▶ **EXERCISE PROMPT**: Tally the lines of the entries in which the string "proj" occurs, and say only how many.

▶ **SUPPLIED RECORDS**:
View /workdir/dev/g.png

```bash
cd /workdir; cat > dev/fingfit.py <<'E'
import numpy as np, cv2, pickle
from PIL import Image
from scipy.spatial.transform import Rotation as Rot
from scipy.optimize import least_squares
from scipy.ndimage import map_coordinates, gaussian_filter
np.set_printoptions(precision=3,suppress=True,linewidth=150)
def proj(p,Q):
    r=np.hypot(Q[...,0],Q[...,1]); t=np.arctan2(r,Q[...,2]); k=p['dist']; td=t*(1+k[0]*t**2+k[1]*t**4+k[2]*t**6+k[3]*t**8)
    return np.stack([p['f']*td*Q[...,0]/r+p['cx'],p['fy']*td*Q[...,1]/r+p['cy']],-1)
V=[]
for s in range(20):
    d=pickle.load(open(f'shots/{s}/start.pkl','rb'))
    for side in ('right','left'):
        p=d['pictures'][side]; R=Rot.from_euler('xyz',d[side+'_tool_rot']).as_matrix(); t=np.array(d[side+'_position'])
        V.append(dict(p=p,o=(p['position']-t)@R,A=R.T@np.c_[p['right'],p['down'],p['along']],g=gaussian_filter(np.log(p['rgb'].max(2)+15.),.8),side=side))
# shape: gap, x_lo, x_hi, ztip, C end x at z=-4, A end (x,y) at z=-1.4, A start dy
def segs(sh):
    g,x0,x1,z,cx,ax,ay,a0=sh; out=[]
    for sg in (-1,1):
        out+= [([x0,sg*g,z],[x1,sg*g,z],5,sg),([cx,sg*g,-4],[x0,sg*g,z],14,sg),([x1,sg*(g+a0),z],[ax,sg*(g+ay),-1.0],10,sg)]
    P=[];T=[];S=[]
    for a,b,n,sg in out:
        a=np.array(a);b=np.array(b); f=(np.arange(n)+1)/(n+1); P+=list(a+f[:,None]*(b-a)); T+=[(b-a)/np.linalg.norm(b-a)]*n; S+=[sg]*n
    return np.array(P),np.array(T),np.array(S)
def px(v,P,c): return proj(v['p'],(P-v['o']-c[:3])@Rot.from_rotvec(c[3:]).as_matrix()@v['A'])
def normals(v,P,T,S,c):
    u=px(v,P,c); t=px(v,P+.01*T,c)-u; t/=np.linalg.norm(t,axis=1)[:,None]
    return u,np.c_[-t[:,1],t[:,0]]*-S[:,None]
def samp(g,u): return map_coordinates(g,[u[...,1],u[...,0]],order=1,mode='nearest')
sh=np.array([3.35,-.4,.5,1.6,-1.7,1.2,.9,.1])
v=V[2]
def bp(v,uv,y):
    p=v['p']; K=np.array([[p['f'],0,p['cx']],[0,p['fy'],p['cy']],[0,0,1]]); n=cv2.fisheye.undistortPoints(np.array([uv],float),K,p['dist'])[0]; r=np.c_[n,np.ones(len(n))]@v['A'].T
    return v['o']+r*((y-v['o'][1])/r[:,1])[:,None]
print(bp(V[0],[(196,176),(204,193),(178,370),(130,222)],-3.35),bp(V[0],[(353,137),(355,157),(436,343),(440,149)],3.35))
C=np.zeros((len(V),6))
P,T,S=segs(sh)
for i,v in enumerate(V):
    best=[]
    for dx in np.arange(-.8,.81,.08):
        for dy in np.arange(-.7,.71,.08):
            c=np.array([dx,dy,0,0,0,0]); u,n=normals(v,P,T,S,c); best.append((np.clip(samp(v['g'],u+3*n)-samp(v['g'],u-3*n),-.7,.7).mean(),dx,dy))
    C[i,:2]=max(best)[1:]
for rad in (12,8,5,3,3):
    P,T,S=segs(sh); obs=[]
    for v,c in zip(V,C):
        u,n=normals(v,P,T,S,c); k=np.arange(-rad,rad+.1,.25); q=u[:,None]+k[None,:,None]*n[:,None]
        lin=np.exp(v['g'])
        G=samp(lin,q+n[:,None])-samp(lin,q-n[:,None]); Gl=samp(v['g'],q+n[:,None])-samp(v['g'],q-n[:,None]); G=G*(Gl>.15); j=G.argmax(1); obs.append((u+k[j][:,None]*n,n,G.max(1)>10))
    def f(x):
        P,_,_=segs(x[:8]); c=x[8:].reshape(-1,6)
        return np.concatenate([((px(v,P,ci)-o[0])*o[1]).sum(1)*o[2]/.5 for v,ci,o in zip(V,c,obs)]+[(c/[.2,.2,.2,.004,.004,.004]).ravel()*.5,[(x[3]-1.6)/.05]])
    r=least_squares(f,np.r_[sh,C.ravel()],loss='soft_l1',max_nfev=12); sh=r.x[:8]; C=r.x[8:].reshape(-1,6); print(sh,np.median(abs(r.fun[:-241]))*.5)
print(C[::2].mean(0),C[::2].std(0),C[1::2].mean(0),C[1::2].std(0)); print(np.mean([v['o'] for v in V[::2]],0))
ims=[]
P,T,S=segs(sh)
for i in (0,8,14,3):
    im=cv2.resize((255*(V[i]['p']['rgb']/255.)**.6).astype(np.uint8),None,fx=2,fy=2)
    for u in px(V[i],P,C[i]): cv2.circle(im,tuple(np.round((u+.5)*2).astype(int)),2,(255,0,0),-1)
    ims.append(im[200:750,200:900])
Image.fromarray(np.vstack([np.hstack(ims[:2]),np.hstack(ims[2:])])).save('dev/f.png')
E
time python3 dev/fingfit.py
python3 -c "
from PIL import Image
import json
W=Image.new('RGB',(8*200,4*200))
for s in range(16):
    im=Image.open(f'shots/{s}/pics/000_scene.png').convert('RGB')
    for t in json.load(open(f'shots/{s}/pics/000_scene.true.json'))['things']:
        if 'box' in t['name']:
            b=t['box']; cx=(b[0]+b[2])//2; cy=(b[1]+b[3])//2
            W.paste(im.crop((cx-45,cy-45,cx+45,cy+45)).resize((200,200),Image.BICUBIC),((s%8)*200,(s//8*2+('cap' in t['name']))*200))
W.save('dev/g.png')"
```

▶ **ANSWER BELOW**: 2